[Remember the rules – ask someone else for the missing words. Be careful, I’m not sure what I was thinking when I wrote this, or which direction the experiment will go.]
Having cystic fibrosis requires ________(adjective) treatments and regular visits to the ________ (place). I force myself to cough up _____(color) ______ (plural noun) every day in order to keep my ______ (plural noun) free of _______(adjective) _________(noun).
If I catch a _____(noun) or _______(noun), I get very sick and have to _______(verb) to the _______(location) Once there, _______ (adjective) nurses ______(verb) my _________(noun) and make me ________(verb) until I faint.

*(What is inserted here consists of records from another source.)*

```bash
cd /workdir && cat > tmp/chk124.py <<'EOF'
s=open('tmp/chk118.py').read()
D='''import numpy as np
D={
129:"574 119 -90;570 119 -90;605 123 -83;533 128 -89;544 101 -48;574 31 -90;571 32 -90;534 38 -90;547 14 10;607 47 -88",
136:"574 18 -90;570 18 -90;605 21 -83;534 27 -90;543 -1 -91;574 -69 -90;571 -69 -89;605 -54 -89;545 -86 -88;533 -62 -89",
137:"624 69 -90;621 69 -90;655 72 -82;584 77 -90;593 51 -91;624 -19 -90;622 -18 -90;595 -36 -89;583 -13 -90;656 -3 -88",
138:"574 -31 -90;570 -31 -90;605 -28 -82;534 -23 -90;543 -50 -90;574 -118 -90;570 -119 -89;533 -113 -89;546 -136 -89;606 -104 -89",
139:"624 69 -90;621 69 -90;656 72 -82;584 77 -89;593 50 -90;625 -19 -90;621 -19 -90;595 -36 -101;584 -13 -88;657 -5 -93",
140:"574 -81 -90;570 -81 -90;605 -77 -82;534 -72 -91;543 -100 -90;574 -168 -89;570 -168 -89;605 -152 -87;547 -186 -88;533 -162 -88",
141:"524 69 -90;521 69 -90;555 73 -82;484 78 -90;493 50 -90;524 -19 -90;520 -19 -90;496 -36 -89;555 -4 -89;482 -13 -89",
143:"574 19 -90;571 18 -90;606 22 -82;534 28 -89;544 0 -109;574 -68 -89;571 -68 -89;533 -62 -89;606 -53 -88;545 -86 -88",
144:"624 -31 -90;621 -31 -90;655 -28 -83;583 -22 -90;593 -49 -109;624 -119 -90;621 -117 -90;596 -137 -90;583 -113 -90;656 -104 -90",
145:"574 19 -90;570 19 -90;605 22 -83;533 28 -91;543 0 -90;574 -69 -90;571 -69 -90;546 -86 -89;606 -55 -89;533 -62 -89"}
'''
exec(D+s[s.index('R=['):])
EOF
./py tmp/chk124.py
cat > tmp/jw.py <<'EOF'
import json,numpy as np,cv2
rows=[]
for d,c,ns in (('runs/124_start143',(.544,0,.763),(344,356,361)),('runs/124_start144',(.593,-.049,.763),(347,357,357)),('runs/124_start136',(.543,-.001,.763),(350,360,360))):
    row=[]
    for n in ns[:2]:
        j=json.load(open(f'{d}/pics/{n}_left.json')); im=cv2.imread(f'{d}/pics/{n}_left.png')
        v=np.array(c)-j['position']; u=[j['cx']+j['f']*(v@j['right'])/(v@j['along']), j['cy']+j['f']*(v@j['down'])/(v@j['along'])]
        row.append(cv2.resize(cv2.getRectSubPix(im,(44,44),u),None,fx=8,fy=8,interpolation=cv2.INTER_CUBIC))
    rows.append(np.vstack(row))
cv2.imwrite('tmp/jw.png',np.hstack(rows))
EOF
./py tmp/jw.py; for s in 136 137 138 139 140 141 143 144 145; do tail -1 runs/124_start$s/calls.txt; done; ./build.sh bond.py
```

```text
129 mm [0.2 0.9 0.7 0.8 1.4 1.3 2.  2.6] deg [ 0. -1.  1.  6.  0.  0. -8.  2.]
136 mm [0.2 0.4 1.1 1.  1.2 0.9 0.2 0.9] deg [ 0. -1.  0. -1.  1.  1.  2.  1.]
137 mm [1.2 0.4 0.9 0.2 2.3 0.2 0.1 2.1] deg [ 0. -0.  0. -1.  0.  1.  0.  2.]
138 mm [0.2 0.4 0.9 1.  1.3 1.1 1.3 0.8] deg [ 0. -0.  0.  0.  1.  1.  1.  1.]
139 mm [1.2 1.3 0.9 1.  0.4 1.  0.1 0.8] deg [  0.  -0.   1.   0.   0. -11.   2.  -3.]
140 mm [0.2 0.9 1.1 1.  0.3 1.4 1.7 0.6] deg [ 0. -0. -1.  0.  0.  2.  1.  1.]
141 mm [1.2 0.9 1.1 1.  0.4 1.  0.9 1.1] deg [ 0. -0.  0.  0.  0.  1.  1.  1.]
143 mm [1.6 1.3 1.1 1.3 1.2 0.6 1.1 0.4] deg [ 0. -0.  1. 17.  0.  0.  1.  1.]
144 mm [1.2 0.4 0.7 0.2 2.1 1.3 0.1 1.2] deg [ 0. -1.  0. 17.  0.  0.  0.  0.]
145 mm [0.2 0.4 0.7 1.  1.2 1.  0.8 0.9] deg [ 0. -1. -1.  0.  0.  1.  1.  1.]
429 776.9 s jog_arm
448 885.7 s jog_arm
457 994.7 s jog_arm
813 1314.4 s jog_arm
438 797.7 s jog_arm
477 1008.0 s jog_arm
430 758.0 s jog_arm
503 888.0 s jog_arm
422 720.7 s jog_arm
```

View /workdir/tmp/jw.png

I _____(verb) the doctor at the _____(adjective) clinic at least once a(n) _______(noun). During every visit, I blow into a _________(noun) to test my ______(noun) function. My face turns ______(adjective) and I ______(verb) until I catch my _______(noun).
Sometimes, the _______(adjective) technician x-rays my _______(noun) to make sure I don’t have a ________(adjective) infection or ________(noun) in my ________(body part).

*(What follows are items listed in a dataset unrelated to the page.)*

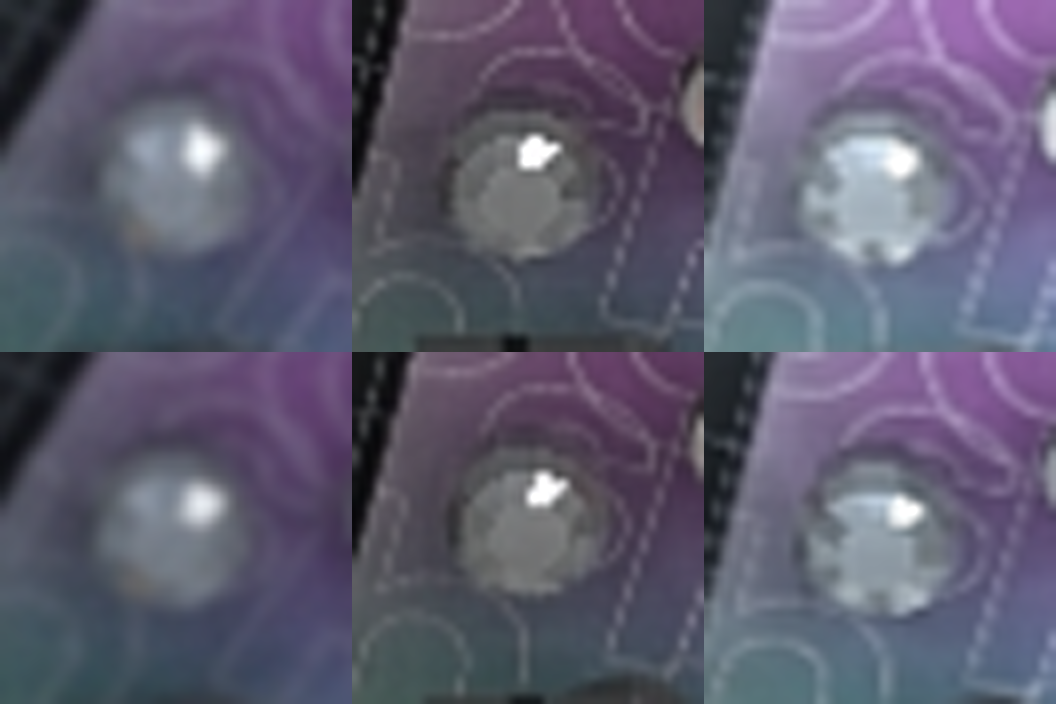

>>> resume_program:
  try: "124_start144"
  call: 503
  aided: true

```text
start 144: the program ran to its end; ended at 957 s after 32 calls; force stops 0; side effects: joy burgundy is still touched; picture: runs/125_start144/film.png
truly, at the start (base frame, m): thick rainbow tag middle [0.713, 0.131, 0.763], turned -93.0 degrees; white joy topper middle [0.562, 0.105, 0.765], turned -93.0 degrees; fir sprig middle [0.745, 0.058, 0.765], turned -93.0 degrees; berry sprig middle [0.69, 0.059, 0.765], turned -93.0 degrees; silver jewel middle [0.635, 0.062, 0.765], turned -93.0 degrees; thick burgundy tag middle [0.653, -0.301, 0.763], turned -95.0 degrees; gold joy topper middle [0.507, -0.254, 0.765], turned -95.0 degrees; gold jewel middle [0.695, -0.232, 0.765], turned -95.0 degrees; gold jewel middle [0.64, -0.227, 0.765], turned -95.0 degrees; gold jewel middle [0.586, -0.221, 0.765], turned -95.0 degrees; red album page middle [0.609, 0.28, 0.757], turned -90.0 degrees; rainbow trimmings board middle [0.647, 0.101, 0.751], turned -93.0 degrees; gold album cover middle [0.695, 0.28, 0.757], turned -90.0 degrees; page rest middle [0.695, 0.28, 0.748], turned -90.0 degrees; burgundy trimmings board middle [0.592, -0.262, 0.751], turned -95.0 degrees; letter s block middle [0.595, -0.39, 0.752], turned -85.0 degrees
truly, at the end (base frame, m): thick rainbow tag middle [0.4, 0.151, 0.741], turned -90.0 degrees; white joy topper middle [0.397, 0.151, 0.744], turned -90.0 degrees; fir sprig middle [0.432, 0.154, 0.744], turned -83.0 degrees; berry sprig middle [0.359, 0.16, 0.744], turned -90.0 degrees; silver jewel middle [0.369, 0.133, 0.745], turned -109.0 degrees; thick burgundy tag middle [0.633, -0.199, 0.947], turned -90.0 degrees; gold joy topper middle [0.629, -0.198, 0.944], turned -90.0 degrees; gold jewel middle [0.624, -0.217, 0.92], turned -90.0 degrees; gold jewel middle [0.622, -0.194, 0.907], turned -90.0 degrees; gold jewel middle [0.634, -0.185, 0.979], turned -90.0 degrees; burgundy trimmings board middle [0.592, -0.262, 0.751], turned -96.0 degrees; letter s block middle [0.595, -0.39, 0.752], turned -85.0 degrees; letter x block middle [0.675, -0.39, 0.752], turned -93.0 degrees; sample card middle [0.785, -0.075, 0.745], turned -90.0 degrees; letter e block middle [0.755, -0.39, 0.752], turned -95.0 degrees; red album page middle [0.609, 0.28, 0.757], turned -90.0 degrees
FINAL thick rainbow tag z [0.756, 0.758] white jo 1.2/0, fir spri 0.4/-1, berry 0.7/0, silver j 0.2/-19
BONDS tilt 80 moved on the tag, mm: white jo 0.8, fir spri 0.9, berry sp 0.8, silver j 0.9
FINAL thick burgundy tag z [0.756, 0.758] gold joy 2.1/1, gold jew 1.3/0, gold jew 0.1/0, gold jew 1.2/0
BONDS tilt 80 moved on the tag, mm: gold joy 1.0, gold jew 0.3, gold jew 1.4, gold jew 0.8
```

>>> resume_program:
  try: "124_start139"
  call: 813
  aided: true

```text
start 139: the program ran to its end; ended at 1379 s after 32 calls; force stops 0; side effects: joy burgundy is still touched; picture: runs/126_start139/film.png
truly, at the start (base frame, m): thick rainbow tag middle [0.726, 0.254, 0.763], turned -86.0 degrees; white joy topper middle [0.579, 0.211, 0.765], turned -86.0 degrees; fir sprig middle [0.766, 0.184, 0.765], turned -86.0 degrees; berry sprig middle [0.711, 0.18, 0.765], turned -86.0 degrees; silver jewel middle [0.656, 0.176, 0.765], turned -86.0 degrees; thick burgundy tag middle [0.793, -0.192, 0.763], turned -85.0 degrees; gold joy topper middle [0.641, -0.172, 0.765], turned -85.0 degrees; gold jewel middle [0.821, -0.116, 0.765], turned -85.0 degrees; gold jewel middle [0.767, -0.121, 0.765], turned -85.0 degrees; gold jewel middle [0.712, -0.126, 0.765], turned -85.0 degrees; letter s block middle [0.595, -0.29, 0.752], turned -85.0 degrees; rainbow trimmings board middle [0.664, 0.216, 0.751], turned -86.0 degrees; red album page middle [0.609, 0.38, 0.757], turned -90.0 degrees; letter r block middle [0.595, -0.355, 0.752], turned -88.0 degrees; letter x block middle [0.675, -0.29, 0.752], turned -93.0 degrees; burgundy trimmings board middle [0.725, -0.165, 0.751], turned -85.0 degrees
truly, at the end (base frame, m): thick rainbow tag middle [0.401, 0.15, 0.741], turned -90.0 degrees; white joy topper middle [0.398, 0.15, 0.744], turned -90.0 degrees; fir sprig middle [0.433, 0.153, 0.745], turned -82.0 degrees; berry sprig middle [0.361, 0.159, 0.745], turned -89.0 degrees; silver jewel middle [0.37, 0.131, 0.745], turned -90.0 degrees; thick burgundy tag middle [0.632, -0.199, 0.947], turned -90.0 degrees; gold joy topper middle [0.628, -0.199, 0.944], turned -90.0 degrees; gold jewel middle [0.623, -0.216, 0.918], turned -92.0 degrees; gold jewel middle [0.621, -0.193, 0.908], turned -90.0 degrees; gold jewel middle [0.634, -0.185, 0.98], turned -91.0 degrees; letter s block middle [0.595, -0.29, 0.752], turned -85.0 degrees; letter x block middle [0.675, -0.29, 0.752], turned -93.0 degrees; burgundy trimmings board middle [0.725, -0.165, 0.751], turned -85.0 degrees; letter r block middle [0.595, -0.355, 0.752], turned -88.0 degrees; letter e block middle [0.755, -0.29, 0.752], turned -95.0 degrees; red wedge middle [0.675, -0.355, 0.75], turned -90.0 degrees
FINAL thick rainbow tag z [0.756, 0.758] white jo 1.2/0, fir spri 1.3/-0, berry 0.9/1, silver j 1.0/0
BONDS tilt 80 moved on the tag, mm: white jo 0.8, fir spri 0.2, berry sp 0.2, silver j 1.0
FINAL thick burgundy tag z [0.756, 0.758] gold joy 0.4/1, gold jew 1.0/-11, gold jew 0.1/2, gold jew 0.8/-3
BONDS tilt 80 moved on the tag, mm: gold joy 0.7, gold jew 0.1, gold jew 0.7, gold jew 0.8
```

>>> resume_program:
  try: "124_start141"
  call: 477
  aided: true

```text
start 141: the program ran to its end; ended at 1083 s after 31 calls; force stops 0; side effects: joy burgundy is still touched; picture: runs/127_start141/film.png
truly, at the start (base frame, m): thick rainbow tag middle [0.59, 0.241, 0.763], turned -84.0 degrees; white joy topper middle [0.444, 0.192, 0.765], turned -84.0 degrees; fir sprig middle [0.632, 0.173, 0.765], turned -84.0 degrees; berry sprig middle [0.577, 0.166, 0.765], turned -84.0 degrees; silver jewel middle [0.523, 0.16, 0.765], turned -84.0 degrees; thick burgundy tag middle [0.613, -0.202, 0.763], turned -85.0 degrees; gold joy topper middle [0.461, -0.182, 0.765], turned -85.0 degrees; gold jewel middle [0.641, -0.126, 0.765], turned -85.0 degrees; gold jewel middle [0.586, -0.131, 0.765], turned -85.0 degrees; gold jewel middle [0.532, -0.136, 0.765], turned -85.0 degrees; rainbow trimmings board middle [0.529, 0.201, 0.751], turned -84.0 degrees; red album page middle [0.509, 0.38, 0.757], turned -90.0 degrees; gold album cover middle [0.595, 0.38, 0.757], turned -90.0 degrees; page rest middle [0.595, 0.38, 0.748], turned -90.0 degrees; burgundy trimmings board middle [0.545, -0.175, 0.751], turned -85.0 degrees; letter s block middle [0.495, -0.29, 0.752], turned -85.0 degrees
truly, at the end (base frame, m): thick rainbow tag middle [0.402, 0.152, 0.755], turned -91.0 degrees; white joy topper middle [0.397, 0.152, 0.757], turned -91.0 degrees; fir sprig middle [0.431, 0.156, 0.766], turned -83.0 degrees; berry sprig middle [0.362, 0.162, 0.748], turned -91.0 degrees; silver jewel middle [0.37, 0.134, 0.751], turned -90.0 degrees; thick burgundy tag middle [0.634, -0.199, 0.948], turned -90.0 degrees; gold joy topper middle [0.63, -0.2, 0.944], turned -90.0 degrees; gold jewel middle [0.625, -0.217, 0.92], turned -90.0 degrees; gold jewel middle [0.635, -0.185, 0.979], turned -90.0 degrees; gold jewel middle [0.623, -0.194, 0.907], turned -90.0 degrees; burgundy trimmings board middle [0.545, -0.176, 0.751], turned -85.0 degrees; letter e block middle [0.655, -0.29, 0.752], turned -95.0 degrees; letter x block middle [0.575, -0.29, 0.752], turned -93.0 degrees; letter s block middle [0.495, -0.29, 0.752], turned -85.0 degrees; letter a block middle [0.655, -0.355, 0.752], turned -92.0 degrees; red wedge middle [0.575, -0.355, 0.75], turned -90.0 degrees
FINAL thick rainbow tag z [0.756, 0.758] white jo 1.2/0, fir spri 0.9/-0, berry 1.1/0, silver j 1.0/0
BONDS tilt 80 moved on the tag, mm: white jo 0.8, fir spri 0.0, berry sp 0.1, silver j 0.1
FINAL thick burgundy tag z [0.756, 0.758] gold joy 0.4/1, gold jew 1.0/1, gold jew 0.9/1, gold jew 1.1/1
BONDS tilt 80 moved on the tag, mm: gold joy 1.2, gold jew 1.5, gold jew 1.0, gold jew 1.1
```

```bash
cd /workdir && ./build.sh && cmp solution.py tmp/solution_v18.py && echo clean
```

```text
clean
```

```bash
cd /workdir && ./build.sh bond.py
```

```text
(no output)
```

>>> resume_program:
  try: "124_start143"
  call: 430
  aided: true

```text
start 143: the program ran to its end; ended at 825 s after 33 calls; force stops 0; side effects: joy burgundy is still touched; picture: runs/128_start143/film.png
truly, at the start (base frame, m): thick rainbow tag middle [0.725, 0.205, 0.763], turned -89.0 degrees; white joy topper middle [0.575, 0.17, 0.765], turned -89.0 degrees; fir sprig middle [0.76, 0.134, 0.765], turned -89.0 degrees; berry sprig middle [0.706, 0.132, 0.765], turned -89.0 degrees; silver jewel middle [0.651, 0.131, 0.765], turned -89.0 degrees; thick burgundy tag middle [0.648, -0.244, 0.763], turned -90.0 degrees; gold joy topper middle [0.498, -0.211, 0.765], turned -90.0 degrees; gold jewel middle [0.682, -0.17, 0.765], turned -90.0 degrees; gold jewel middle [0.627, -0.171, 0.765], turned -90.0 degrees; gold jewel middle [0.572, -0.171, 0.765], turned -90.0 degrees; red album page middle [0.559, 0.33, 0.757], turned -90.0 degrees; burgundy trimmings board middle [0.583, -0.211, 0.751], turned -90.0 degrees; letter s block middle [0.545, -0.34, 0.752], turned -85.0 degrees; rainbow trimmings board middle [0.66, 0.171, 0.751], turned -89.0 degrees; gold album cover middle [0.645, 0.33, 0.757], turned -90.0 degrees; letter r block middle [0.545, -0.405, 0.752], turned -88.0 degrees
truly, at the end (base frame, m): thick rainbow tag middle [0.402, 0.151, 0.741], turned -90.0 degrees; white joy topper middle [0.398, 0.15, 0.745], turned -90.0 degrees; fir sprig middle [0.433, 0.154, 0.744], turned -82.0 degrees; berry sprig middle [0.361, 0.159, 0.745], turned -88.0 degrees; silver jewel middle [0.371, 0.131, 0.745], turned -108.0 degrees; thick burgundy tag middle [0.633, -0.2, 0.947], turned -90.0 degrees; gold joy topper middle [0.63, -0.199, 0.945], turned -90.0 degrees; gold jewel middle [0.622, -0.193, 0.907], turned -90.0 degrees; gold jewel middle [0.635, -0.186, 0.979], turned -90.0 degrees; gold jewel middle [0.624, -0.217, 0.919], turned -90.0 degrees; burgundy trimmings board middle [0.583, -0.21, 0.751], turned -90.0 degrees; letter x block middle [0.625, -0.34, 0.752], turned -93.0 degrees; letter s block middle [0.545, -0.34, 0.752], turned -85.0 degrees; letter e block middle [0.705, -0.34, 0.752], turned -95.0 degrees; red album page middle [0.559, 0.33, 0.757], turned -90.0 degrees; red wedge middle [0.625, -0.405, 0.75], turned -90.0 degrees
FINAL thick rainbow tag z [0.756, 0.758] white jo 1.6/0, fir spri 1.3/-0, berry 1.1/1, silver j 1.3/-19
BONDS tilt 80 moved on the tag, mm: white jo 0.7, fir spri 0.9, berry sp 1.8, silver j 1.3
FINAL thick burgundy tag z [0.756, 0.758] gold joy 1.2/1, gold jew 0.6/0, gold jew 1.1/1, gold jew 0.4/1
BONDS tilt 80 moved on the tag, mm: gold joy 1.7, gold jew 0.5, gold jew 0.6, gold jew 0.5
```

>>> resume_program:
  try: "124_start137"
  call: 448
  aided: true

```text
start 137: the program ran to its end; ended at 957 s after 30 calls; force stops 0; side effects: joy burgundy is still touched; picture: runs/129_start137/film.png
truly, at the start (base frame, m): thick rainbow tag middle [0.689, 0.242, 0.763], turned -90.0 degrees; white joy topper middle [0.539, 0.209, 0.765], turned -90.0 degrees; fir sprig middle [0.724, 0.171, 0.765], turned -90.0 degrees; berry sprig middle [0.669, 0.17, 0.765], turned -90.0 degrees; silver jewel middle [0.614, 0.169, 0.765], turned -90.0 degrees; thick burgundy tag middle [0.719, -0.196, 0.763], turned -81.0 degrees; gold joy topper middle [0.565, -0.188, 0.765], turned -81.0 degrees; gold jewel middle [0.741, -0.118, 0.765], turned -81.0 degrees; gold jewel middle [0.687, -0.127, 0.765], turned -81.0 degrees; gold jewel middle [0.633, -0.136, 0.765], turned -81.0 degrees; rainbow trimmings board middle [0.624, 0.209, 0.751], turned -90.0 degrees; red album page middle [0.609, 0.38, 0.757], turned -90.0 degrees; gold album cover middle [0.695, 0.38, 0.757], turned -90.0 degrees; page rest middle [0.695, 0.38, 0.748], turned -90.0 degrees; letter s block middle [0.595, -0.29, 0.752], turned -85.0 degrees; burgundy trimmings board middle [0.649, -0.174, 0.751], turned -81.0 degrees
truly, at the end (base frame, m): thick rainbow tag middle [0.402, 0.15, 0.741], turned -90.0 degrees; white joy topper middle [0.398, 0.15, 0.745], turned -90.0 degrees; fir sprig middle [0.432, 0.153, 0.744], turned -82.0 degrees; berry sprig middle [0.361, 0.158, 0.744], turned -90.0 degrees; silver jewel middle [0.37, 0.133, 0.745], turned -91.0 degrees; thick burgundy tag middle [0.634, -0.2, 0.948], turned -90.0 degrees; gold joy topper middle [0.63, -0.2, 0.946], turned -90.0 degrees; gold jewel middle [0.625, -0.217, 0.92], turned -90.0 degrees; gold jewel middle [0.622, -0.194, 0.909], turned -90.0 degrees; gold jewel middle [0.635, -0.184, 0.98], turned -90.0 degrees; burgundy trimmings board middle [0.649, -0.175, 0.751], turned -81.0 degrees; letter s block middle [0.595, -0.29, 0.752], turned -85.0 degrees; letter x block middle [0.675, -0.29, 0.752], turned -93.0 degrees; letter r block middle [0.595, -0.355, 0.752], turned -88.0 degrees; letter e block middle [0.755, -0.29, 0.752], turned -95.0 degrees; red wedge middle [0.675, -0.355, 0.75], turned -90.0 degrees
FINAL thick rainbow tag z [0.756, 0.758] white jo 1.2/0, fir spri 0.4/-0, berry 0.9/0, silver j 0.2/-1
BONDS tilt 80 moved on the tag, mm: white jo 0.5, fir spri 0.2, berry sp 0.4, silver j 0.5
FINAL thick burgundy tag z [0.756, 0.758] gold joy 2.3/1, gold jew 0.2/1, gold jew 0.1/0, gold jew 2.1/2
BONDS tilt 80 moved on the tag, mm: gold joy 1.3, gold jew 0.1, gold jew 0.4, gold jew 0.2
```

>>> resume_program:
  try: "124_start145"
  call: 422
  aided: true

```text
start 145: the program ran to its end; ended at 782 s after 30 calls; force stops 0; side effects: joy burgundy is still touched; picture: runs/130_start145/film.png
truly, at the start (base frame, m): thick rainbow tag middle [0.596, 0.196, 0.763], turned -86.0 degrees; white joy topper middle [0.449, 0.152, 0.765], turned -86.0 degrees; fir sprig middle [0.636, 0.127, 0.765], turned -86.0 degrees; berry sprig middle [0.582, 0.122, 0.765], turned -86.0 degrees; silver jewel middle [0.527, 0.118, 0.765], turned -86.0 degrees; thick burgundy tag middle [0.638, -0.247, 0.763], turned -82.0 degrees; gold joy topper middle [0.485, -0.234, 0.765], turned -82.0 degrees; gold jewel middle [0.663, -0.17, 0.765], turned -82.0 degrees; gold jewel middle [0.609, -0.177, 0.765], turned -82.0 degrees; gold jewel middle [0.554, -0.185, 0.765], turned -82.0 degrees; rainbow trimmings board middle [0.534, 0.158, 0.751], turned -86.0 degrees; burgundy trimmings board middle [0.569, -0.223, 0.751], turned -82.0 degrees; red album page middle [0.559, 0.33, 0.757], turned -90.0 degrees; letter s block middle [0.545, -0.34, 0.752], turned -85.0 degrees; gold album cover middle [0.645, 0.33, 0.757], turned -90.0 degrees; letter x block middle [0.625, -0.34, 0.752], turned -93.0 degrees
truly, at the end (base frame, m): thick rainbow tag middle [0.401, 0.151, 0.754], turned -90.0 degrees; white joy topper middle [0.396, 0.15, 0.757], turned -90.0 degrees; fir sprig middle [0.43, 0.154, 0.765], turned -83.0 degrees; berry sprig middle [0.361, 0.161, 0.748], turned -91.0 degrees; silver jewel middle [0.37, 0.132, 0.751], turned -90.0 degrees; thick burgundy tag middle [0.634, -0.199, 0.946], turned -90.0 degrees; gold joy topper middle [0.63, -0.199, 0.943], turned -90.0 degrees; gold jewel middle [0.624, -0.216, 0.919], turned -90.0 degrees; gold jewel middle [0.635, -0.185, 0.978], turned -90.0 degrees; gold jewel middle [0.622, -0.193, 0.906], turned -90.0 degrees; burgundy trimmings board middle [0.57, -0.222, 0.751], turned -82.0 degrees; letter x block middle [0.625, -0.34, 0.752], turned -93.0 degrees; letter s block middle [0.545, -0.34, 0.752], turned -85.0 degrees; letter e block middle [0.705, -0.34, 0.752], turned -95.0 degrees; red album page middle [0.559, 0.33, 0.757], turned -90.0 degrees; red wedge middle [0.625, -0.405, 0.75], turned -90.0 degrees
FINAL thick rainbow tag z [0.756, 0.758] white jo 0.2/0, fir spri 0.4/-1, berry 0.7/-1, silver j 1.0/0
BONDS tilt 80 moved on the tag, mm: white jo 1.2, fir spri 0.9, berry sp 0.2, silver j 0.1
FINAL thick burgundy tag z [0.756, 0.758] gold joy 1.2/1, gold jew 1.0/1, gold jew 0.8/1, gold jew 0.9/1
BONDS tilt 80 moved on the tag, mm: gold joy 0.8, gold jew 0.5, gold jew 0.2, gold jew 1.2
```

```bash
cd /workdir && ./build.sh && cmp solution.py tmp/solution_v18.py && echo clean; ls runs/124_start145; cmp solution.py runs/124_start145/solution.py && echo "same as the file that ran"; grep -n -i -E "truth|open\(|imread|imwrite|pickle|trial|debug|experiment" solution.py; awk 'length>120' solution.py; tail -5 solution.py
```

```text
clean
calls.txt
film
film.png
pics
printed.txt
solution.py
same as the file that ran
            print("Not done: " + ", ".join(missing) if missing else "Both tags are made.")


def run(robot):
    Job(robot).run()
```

My least favorite _________(noun) to inhale is made of _________ (noun) and ________(noun) and tastes like _______(animal) brewed in ________(bad-tasting liquid).
Thanks to _____(adjective) medicines many of us with cystic ________(exclamation) fibrosis will ________(verb) longer and lead ______ (adjective) lives. We also have a ______(adjective) perspective of life and know that every _______(singular noun) counts.
Stay healthy, my wonderful _______(plural noun).
Wishing for a printable version so I could have some CF fun with the kids… Very clever!
Copy and paste. Copy and paste. Then print. I’m dying to know if it works or not.
I would love to comment, but its another language to me! 😉
Karyn, I’m glad it’s another language to you and not a part of your life.